Muita da «culpa» do pouco desgaste dos pneus está nas superfícies muito macias de alguns dos circuitos mais modernos, como o do circuito de Sochi. O G.P. da Rússia de 2017, ganho por Valtteri Bottas, não teve ultrapassagens em pista, apesar de ter tido uma interessante luta pela vitória entre o finlandês e Sebastian Vettel. Mas a superfície do circuito do parque olímpico é tão macia, que a corrida só não se completou sem paragens nas boxes porque, por regulamento, é obrigatório usar pelo menos dois tipos de «slicks»! No ano anterior, Nico Rosberg tinha feito todas as voltas da corrida menos a primeira com os mesmos pneus, depois de ter queimado a primeira travagem forte logo após o arranque e de ter antecipado a sua paragem nas boxes para o final da volta inaugural…
«A superfície da pista tem de induzir um certo nível de degradação, porque é isso que ajuda a criar incerteza e mudanças estratégicas», defende Brawn. Uma grande parte dos circuitos mais recentes do calendário, «encomendados» a Hermann Tilke ainda no reinado de Bernie Ecclestone, não são revestidos de asfalto convencional – ou alcatrão, se preferir. Os novos circuitos, como o de Sochi ou mesmo o do México (que não é novo, mas foi totalmente reformulado para a F1 actual), têm índices de abrasão mínimos, muito diferente de traçados mais convencionais, cobertos de asfalto à antiga, como Spa, Monza, Interlagos ou Silverstone. E mesmo esses, note-se, foram reasfaltados em boa parte (ou na totalidade), para eliminar lombas e ressaltos.
Pistas como as do Bahrain ou da China que, em vez de asfalto tradicional, também são revestidas de um arenito cinzento escuro à base de grauvaque e de um composto silicioso, proporcionam uma abrasão maior por causa de factores externos, como a propensão de sujidade por areia do deserto (Bahrain), a poluição e instabilidade meteorológica (China) ou a quantidade de curvas de média/alta velocidade existentes para acelerar o processo de degradação dos pneus.
É toda a receita para um «cocktail» próximo da perfeição que Ross Brawn e a sua equipa procuram.
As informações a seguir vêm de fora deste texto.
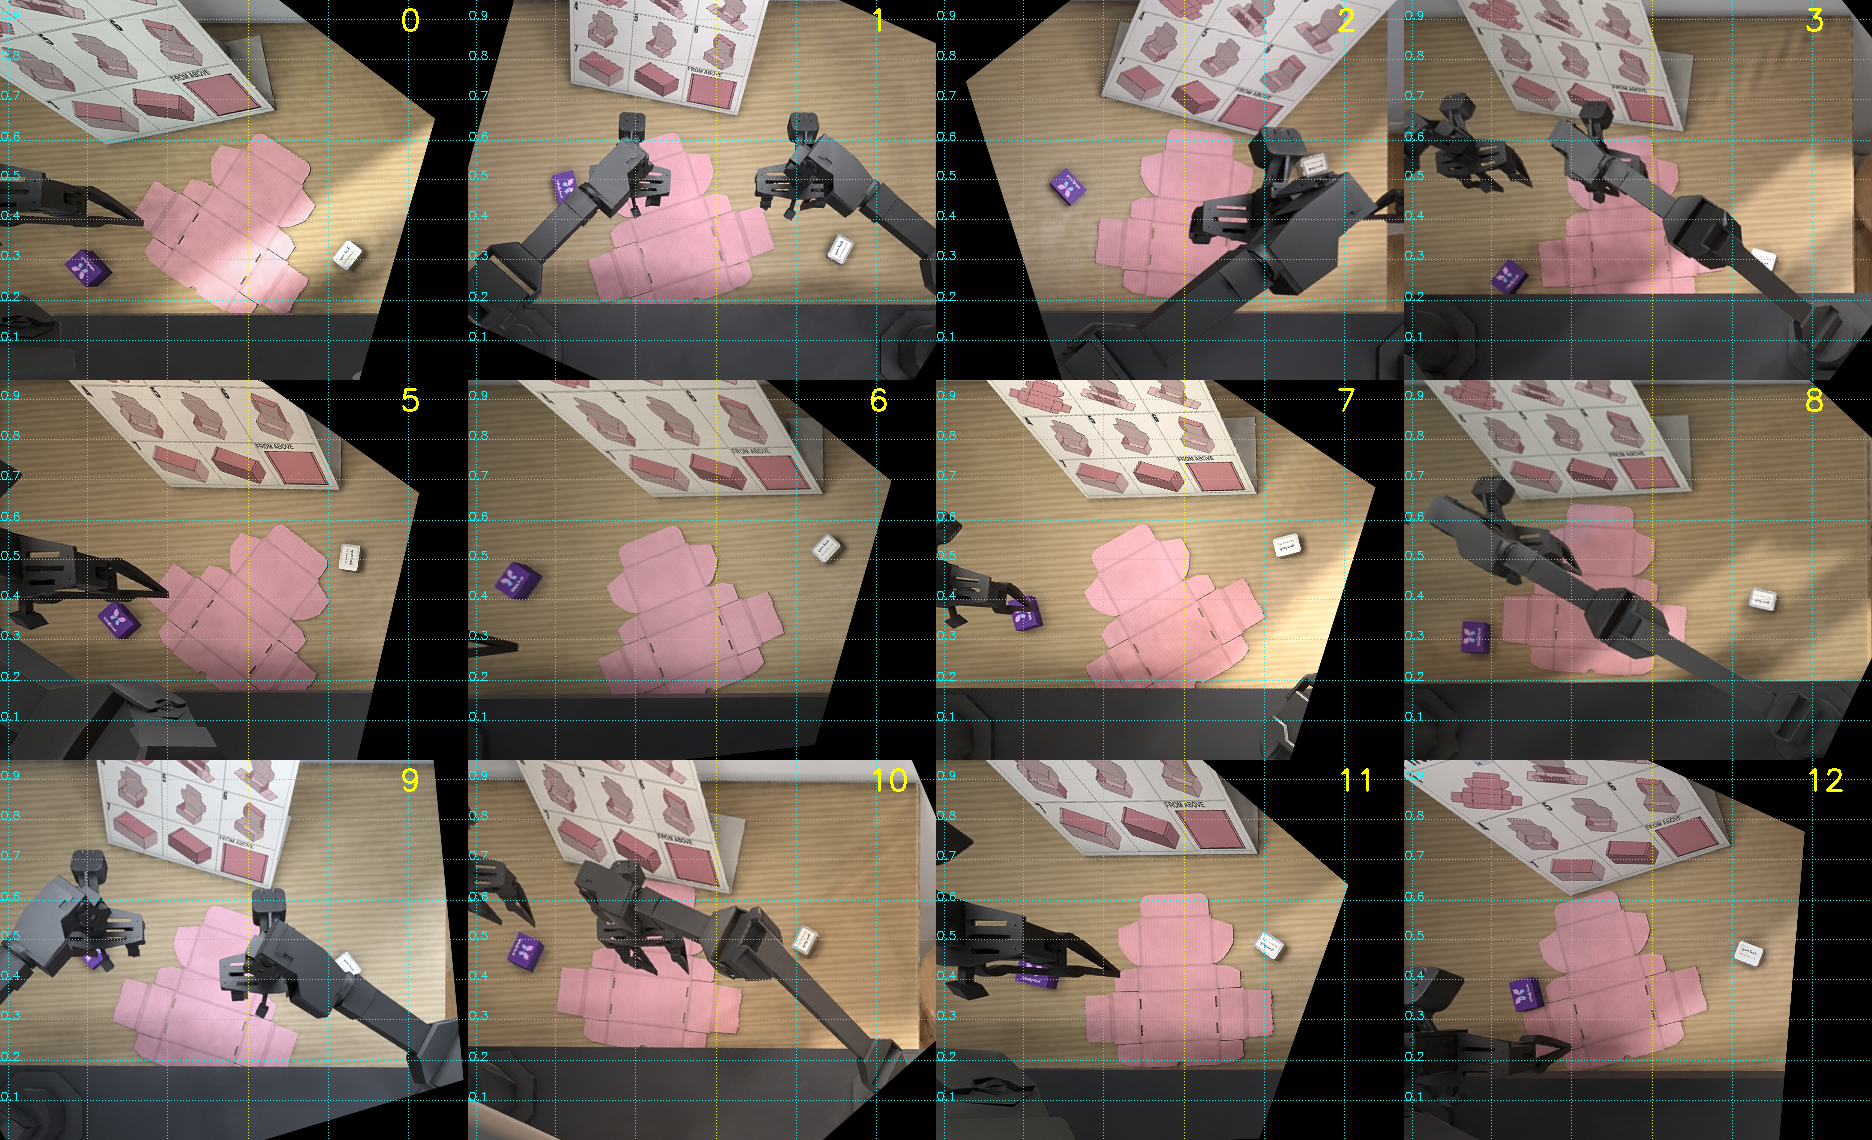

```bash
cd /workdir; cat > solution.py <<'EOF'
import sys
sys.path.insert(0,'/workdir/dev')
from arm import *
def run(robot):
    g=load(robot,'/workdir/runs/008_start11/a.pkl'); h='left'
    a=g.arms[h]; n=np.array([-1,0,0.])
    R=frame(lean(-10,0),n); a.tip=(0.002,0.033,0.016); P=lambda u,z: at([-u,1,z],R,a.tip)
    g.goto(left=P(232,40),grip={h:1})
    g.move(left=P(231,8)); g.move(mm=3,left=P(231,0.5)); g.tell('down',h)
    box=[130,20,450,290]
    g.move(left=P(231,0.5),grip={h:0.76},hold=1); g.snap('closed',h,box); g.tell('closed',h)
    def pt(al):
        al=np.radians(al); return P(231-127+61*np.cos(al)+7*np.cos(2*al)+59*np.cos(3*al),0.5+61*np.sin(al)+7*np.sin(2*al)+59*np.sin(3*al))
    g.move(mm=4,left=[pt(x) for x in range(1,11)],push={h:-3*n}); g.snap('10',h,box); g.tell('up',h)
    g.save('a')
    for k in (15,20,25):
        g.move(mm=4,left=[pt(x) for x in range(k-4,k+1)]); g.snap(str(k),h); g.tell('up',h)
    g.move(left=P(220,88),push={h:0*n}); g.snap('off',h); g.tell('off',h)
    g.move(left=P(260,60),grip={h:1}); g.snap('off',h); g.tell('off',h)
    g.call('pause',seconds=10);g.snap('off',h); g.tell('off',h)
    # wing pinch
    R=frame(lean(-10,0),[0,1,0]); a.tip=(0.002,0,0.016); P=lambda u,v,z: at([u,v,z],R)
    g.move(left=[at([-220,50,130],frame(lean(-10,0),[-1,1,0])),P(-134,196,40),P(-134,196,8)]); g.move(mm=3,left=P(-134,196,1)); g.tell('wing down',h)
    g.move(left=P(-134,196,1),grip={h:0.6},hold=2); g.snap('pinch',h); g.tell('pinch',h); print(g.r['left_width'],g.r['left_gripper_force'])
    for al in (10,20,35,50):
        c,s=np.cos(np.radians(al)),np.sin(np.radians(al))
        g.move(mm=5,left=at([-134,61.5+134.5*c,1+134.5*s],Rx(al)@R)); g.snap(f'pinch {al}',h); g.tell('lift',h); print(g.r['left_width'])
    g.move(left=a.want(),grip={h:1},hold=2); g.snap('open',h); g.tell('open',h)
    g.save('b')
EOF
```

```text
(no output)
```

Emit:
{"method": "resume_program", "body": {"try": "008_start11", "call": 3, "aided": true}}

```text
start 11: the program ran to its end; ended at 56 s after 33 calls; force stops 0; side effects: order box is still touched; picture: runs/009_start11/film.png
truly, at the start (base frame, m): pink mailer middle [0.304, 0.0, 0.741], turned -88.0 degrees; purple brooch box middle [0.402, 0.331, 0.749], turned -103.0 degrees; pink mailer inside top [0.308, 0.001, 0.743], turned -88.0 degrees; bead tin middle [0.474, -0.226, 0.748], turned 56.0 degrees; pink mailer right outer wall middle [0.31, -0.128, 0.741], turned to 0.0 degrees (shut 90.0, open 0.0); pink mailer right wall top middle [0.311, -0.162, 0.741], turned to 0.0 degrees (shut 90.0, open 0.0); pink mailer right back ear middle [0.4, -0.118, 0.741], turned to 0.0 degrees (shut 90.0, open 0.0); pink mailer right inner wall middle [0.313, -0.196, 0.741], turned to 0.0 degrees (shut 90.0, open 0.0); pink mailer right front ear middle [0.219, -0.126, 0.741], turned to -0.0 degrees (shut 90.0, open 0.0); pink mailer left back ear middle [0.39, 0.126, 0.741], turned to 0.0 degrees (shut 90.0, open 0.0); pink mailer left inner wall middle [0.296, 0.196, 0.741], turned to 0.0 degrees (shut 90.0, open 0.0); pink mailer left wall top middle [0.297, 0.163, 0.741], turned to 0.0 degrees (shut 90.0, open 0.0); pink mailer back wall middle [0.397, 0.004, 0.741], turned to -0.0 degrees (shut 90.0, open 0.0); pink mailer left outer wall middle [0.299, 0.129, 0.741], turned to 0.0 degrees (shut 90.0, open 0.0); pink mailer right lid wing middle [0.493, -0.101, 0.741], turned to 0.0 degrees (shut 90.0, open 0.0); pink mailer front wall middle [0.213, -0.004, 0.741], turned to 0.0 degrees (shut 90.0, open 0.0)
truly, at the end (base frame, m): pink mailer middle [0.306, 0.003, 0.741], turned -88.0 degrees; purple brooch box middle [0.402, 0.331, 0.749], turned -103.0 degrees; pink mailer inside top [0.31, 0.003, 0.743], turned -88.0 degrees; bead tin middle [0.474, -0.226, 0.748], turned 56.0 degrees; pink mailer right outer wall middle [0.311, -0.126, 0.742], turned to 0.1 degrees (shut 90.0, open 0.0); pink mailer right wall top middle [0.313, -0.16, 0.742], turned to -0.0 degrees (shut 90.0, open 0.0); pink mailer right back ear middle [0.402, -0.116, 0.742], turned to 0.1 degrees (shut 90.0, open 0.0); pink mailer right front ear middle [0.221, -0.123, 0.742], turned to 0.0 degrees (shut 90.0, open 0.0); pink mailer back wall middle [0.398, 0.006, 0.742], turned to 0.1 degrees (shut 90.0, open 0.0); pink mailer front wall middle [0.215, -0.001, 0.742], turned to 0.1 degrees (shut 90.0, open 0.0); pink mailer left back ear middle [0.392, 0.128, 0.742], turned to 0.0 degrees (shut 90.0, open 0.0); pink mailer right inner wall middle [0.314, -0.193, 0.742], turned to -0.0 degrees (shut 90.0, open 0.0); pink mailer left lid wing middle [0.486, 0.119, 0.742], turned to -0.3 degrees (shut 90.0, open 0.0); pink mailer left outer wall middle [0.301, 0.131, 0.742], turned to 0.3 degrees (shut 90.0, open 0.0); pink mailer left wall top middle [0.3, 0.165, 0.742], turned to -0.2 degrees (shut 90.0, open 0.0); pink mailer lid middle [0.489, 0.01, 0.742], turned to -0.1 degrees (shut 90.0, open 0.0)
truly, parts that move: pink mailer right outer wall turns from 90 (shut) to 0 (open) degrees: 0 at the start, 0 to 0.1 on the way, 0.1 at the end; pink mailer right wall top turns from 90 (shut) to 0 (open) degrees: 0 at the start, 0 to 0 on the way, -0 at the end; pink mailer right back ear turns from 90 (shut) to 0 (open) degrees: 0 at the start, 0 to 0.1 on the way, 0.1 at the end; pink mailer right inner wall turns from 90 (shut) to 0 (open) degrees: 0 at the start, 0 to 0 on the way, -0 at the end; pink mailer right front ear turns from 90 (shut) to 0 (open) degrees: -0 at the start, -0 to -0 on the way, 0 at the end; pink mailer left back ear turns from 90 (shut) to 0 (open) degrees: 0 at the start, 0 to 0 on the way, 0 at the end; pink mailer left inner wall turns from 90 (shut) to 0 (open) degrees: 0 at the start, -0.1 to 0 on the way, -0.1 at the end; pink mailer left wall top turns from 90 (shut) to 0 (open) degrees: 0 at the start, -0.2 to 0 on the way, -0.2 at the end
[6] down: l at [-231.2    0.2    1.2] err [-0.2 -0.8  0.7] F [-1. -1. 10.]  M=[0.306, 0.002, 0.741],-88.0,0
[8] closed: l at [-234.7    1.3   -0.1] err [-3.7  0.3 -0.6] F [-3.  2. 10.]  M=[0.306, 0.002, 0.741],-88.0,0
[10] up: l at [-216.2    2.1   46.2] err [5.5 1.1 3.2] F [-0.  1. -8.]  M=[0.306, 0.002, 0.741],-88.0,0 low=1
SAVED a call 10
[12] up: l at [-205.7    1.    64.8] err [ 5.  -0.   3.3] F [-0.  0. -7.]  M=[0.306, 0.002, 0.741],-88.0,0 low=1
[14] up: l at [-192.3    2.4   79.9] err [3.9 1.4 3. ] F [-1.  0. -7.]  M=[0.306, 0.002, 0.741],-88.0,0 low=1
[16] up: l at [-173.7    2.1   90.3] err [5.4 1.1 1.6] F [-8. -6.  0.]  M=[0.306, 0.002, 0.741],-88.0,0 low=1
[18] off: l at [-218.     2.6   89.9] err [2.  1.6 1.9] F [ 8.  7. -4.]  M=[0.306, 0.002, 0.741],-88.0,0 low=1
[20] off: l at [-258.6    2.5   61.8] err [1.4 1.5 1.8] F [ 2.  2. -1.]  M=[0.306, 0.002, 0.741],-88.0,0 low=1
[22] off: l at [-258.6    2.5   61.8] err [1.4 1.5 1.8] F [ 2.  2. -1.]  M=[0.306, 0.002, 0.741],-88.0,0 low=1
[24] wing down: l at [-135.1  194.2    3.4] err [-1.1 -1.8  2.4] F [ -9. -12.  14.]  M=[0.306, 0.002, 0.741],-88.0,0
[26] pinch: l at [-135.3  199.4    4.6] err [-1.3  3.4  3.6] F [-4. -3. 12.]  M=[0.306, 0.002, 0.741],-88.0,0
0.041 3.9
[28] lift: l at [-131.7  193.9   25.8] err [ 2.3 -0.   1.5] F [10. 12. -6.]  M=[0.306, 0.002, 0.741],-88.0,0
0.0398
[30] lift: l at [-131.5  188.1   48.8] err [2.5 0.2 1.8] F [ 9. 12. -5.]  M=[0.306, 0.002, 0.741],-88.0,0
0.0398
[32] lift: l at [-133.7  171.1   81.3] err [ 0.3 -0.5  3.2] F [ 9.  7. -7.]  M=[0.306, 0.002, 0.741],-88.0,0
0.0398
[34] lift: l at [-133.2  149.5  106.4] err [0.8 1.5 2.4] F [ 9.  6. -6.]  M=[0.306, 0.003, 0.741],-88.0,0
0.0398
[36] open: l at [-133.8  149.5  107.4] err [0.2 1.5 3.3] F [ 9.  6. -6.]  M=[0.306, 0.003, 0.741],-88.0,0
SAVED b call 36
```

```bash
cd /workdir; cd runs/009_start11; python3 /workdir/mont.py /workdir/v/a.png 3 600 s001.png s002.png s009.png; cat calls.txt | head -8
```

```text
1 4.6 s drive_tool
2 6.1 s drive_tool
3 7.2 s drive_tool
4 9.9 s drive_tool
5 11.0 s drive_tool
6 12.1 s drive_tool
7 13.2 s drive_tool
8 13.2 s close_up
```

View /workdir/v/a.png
O Grande Prémio da China de 2016 teve o (informal) recorde de 161 ultrapassagens em pista, maior número para uma corrida em piso seco; o do Brasil de 2012, influenciado pela chuva, teve 141 ultrapassagens; dificilmente algum adepto de Fórmula 1 se recorda deles como os melhores de sempre – o que coincide com a visão de Brawn de que as ultrapassagens devem existir, mas não podem ser fáceis, têm de ser conquistadas.